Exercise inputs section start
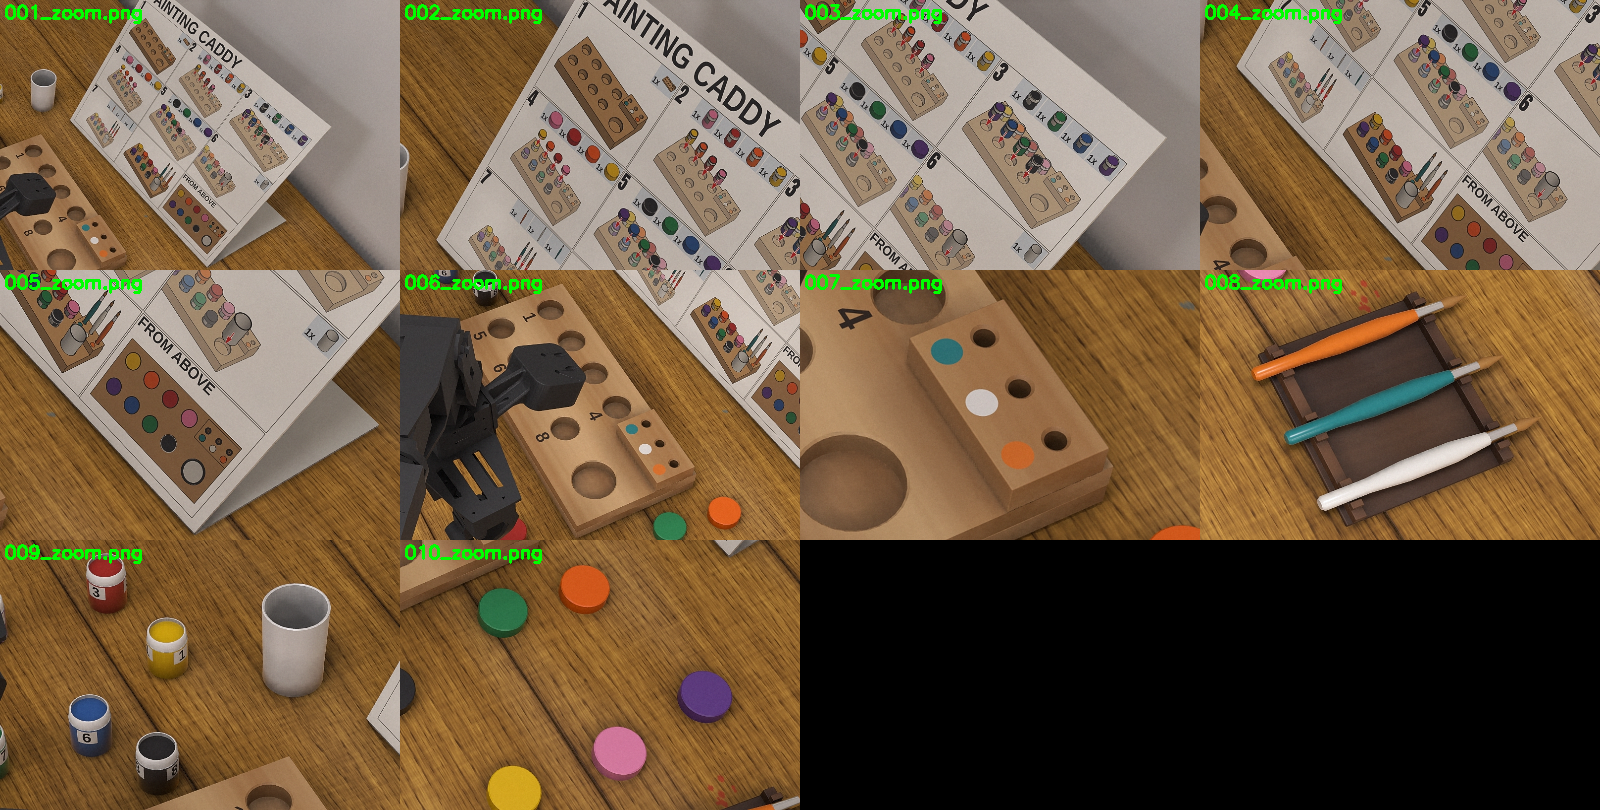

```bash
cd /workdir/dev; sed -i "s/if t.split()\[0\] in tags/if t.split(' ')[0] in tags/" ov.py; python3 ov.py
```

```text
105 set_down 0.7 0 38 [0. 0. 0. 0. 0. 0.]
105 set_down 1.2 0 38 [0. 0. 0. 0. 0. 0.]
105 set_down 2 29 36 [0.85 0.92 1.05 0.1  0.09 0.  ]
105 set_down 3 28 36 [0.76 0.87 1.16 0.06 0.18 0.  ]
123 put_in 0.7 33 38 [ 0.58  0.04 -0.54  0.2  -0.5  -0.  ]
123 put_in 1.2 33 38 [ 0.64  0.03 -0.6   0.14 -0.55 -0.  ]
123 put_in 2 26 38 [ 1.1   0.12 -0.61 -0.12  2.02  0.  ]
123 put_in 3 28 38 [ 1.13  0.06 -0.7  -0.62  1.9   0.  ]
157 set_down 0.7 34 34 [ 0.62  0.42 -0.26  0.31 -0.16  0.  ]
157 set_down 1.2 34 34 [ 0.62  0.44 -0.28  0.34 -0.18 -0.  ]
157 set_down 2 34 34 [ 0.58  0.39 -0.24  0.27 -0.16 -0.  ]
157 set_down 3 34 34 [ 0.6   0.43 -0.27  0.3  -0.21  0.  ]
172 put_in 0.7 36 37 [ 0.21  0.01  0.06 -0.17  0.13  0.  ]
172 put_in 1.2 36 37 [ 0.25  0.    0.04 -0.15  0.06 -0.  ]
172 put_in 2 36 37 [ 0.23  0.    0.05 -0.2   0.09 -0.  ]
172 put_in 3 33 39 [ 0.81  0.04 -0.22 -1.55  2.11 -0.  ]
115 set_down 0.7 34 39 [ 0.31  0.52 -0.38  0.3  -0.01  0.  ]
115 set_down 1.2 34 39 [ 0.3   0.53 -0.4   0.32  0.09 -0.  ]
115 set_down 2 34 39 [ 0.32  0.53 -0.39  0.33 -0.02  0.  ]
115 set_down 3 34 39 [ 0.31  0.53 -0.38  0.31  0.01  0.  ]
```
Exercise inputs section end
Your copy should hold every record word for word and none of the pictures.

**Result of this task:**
```bash
cd /workdir/dev; sed -i "s/if t.split()\[0\] in tags/if t.split(' ')[0] in tags/" ov.py; python3 ov.py
```

```text
105 set_down 0.7 0 38 [0. 0. 0. 0. 0. 0.]
105 set_down 1.2 0 38 [0. 0. 0. 0. 0. 0.]
105 set_down 2 29 36 [0.85 0.92 1.05 0.1  0.09 0.  ]
105 set_down 3 28 36 [0.76 0.87 1.16 0.06 0.18 0.  ]
123 put_in 0.7 33 38 [ 0.58  0.04 -0.54  0.2  -0.5  -0.  ]
123 put_in 1.2 33 38 [ 0.64  0.03 -0.6   0.14 -0.55 -0.  ]
123 put_in 2 26 38 [ 1.1   0.12 -0.61 -0.12  2.02  0.  ]
123 put_in 3 28 38 [ 1.13  0.06 -0.7  -0.62  1.9   0.  ]
157 set_down 0.7 34 34 [ 0.62  0.42 -0.26  0.31 -0.16  0.  ]
157 set_down 1.2 34 34 [ 0.62  0.44 -0.28  0.34 -0.18 -0.  ]
157 set_down 2 34 34 [ 0.58  0.39 -0.24  0.27 -0.16 -0.  ]
157 set_down 3 34 34 [ 0.6   0.43 -0.27  0.3  -0.21  0.  ]
172 put_in 0.7 36 37 [ 0.21  0.01  0.06 -0.17  0.13  0.  ]
172 put_in 1.2 36 37 [ 0.25  0.    0.04 -0.15  0.06 -0.  ]
172 put_in 2 36 37 [ 0.23  0.    0.05 -0.2   0.09 -0.  ]
172 put_in 3 33 39 [ 0.81  0.04 -0.22 -1.55  2.11 -0.  ]
115 set_down 0.7 34 39 [ 0.31  0.52 -0.38  0.3  -0.01  0.  ]
115 set_down 1.2 34 39 [ 0.3   0.53 -0.4   0.32  0.09 -0.  ]
115 set_down 2 34 39 [ 0.32  0.53 -0.39  0.33 -0.02  0.  ]
115 set_down 3 34 39 [ 0.31  0.53 -0.38  0.31  0.01  0.  ]
```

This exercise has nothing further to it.